ACCF Releases Economic Analysis Of Competing Tax Reform Proposals

Study Finds Current Proposals Increase Costs, Discourage Investment

May 01, 2014, 12:39 ET from American Council for Capital Formation

WASHINGTON, May 1, 2014 /PRNewswire-USNewswire/ -- The American Council for Capital Formation today released analysis prepared by Ernst & Young of two tax reform models and their impact on the cost of capital for new investment. The research finds that the tax reform plan based on the proposal outlined by the Fiscal Commission (the Bowles/Simpson plan) in 2010 will raise the cost of capital and have a negative impact on investment. Other current tax reform plans, including those by House Ways and Means Chairman Dave Camp (R-Mich), former Senate Finance Chairman Max Baucus (D-Montana), and current Chairman Ron Wyden (D-Ore.) also incorporate many features of the Fiscal Commission plan. A Growth and Investment Tax (GIT) plan, however, would provide a better path forward on tax reform, reducing the cost of capital and encouraging greater investment.
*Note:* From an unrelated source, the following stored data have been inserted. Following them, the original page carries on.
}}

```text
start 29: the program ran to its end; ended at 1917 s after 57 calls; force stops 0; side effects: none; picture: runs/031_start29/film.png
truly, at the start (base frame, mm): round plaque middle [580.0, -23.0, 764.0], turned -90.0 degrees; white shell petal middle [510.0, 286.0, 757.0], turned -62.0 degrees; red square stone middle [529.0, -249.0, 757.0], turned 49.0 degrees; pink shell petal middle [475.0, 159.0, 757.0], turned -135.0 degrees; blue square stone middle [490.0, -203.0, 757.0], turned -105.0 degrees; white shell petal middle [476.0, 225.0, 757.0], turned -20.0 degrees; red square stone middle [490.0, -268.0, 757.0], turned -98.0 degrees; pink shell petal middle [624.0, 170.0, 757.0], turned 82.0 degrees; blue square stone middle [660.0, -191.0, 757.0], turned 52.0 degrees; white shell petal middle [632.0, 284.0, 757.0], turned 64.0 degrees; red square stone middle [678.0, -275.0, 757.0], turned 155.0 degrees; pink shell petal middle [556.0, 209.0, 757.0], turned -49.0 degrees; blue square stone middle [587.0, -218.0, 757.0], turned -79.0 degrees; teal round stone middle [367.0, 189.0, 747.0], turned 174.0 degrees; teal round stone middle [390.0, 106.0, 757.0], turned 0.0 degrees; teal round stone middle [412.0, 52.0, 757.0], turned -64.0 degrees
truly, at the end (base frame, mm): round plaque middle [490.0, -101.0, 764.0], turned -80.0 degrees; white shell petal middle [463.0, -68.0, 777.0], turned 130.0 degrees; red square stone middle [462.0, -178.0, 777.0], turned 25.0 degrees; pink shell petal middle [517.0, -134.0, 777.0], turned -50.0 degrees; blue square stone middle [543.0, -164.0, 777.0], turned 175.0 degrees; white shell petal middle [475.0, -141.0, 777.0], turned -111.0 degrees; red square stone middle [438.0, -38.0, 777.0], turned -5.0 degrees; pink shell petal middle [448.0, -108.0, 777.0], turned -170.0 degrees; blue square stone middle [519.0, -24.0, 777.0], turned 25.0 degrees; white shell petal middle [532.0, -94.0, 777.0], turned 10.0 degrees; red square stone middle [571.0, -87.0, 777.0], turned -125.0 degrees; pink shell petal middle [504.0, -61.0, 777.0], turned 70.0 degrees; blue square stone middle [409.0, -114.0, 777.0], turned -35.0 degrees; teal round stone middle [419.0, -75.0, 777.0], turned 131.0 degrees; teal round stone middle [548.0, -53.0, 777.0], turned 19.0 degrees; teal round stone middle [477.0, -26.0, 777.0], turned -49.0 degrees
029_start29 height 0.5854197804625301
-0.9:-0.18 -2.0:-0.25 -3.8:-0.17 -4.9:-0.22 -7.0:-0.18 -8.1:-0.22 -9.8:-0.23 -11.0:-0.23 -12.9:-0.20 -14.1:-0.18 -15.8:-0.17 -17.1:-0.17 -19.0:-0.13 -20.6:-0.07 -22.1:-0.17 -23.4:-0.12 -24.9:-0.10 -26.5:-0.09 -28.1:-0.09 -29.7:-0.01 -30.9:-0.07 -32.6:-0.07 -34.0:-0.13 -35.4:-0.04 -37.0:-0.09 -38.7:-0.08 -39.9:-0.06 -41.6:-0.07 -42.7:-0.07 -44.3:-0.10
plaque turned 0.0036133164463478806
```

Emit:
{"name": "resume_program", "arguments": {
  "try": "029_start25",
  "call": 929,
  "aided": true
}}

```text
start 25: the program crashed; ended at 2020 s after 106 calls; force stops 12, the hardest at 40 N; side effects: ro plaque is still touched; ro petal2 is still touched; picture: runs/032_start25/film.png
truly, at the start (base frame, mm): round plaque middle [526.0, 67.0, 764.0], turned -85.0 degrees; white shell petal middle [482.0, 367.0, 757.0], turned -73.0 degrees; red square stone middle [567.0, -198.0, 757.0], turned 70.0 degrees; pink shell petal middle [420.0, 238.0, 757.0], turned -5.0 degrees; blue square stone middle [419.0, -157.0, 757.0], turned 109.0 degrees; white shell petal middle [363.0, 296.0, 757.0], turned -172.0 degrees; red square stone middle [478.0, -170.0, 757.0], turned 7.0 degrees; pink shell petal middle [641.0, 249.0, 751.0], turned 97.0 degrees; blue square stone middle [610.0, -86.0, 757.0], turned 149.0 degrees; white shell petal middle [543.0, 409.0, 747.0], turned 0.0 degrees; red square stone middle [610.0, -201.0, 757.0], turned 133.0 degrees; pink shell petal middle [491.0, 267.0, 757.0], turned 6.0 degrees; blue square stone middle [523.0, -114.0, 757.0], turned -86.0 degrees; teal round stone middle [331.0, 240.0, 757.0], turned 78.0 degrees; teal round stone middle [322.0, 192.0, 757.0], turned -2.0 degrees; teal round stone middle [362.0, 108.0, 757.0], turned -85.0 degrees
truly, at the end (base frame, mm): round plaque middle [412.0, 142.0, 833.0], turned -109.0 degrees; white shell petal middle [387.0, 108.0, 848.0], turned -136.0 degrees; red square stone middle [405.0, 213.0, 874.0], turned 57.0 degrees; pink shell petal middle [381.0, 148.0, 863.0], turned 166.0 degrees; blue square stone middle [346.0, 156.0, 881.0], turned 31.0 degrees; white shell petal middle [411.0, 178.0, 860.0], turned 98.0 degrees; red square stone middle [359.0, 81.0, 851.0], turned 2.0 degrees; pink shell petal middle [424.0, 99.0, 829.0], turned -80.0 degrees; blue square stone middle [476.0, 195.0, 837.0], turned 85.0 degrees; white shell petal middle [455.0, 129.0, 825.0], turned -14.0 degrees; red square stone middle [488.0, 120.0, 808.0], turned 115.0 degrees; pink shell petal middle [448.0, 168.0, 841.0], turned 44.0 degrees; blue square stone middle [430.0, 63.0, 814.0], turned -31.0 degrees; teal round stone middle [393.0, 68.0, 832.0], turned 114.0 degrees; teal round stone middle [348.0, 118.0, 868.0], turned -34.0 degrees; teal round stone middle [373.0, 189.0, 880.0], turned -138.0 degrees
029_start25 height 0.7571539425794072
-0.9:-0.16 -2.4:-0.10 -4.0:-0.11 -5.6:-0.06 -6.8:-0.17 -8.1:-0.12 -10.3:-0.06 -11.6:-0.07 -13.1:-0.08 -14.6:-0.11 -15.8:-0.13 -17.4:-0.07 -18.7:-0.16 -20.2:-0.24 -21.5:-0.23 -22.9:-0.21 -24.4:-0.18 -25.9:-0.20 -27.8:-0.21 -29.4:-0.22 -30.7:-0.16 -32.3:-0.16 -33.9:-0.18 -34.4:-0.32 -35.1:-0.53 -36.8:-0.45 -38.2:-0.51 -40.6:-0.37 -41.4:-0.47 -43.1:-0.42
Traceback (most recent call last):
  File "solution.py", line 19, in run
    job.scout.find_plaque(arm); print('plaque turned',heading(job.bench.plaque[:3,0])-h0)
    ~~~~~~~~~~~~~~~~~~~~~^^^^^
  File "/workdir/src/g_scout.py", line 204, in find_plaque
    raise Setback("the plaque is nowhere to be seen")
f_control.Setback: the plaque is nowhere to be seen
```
The new study, which provides a sector-by-sector analysis of the impact on the cost of capital for the two alternative tax reform plans, finds that the cost of capital for new business sector investment will increase by more than 3 percent under a Bowles/Simpson structure. The Growth and Investment Tax model, which would allow immediate write-off of all new business investment, would reduce the cost of capital by 21 percent. 

"Regardless of party, those offering  tax reform plans today have adhered to the concept of broadening the tax base by eliminating provisions of value to the business sector, and using that revenue to reduce rates," said Dr. Margo Thorning, ACCF's chief economist. "The Ernst &Young data we're releasing today show that the narrow focus on the Bowles/Simpson model undermines the prospects for effective tax reform. A Growth and Investment Tax approach would better meet the primary goal of tax reform: a simpler tax code that encourages American investment and job growth."

The cost of capital weighs heavily on a business' incentive to invest – every 10 percent increase in the cost of capital reduces new investment by 5 to 10 percent. Given these figures, today's research underscores the importance of an effective tax reform structure that prioritizes growth.

To read the full study, click here.  To read a short summary of the data, click here.

About Dr. Margo Thorning:

Dr. Thorning is senior vice president and chief economist with the American Council for Capital Formation and director of research for its public policy think tank. In North America, Dr. Thorning has testified as an expert witness on capital formation issues before various U.S. congressional committees, including the Senate Finance Committee, Senate Commerce, Science and Transportation Committee, the Joint Economic Committee, the Senate Governmental Affairs Committee, the House Ways and Means Committee, the House Commerce Committee, and the House Committee on Government Reform. Dr. Thorning is an internationally recognized expert on tax, environmental, and competitiveness issues. Previously, Dr. Thorning served at the U.S. Department of Energy, the U.S. Department of Commerce, and the Federal Trade Commission.

About the American Council for Capital Formation:

For nearly thirty years, the ACCF and its research affiliate, the ACCF Center for Policy Research, have brought the message to U.S. and international policymakers, the media, and the public that a nation's economic strength and stability depend upon well-thought-out economic, regulatory, and environmental policies to promote capital formation, economic growth, and a higher standard of living for all.

The ACCF's policy goals–strong capital formation, a balanced regulatory regime, and cost effective environmental policies–address these challenges and can help assure that the United States continues its role as the world's pre-eminent power in an increasingly global economy. Achieving these goals requires limiting the rising share of scarce resources absorbed by the government. It is also imperative to reduce the taxation of saving and investment by businesses and individuals. These objectives, along with sound regulatory policies based on cost-benefit analysis, are key tools for promoting prosperity in the U.S. as well as for the less fortunate around the globe.